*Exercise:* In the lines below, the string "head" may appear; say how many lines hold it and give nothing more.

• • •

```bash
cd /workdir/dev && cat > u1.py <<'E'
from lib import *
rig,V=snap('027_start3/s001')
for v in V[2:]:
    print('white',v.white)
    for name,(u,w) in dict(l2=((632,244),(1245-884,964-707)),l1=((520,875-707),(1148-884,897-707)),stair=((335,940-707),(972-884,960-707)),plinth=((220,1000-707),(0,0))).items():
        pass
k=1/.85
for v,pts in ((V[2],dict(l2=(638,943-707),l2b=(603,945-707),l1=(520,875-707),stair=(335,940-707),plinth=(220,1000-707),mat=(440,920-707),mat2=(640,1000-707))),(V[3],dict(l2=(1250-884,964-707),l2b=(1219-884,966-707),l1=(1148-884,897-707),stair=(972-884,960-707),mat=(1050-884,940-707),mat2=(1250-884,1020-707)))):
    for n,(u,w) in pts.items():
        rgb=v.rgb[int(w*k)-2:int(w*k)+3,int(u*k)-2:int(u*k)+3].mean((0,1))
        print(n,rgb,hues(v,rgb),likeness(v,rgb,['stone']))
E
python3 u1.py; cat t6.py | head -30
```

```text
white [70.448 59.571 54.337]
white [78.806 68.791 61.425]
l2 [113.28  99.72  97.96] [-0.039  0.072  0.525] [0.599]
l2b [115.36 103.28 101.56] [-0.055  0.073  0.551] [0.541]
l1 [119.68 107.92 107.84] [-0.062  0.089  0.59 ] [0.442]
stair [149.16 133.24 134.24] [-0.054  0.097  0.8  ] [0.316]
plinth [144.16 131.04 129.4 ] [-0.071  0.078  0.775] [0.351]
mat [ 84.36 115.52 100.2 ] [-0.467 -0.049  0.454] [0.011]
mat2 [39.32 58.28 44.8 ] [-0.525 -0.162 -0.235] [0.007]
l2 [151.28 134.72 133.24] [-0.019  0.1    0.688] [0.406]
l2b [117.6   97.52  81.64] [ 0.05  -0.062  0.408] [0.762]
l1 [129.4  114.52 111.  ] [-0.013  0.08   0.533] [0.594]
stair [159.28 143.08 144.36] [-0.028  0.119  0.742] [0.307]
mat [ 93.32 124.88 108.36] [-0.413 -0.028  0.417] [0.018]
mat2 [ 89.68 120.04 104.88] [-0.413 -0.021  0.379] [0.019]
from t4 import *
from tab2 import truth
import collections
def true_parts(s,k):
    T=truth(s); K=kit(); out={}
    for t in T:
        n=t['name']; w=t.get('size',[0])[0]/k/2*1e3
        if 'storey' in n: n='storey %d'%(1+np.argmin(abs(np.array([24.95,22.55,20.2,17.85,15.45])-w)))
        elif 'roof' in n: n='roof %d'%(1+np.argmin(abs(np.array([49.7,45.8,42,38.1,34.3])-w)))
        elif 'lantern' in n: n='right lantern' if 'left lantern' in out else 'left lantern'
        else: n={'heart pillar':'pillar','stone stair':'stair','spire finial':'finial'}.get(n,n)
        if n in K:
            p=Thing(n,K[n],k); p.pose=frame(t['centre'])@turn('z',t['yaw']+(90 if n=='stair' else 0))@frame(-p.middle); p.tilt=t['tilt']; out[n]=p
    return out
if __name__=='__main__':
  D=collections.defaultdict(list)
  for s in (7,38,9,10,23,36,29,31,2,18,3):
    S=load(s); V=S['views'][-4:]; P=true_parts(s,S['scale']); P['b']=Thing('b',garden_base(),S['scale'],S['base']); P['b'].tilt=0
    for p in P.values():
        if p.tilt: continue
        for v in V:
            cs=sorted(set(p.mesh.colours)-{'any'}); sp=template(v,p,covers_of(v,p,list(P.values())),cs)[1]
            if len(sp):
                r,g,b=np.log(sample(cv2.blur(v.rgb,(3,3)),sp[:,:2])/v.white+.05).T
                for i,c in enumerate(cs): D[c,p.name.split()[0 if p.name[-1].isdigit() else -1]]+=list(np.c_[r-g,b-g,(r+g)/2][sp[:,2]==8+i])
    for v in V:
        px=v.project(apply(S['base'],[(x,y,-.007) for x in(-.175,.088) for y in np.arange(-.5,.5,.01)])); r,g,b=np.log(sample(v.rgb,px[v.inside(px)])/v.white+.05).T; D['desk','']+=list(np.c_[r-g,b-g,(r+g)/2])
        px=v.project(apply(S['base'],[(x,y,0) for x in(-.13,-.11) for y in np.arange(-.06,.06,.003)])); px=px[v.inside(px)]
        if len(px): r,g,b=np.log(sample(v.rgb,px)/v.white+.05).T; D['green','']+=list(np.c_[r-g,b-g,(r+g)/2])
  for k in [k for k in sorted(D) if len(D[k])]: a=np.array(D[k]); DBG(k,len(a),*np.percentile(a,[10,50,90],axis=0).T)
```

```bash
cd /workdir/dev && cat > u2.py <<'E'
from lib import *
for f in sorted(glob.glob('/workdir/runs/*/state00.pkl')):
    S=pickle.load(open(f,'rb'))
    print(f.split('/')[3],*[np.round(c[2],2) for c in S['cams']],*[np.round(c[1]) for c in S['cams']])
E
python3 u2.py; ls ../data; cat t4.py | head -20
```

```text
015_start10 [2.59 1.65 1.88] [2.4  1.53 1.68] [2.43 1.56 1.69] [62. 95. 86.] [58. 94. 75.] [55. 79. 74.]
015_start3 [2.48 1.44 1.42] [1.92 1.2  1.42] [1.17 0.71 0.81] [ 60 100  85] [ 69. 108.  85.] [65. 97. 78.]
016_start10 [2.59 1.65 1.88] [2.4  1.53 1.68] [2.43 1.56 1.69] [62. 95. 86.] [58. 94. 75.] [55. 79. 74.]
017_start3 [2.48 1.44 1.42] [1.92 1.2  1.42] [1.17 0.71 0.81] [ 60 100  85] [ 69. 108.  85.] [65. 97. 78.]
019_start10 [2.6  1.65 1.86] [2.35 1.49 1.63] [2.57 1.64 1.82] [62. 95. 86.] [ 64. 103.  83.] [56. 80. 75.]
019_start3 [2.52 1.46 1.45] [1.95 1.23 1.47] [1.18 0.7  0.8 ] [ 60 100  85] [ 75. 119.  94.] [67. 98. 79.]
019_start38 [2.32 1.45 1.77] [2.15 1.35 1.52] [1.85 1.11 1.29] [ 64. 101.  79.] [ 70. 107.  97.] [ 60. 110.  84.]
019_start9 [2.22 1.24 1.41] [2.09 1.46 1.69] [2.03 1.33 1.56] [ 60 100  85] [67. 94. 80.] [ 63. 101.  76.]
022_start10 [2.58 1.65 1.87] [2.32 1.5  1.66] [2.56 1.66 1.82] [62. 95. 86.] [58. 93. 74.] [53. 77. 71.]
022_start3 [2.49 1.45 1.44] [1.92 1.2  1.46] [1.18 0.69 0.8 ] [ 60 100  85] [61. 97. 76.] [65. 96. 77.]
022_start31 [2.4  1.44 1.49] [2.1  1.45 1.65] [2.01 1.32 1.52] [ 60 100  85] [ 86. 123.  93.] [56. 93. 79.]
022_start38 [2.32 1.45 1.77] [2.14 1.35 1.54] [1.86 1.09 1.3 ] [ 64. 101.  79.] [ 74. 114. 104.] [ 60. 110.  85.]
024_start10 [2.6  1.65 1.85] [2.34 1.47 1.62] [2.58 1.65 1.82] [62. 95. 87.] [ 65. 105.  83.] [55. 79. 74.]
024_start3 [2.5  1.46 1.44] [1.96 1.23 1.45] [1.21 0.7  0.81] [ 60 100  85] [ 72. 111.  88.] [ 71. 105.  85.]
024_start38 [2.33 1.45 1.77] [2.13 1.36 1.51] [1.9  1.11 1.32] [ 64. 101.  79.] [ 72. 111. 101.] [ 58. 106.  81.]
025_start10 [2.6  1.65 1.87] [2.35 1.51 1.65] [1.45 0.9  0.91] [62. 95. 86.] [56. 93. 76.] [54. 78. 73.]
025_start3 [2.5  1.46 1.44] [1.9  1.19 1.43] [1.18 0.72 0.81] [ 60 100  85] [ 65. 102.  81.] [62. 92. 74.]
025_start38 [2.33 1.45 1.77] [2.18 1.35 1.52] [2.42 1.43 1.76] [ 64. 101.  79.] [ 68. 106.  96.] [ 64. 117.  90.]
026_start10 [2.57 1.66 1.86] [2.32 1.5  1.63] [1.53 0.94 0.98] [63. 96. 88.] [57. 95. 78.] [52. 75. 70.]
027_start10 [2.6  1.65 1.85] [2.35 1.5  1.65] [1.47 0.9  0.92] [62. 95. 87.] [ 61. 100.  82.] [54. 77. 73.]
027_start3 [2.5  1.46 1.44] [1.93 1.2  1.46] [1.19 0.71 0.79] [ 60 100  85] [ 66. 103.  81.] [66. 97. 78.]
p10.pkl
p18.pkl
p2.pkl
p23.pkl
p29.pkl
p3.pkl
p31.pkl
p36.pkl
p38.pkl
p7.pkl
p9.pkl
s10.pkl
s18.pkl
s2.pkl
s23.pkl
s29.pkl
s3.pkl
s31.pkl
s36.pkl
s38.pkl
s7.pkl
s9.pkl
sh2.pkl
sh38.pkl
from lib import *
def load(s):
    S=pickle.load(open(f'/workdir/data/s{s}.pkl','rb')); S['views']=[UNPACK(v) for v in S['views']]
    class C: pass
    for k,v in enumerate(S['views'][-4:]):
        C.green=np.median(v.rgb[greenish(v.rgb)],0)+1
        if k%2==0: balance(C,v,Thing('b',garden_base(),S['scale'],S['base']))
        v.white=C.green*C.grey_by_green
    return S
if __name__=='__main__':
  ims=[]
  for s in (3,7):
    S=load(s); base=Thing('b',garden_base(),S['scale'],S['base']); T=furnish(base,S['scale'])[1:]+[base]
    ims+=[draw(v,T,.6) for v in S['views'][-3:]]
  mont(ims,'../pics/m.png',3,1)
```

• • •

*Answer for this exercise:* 2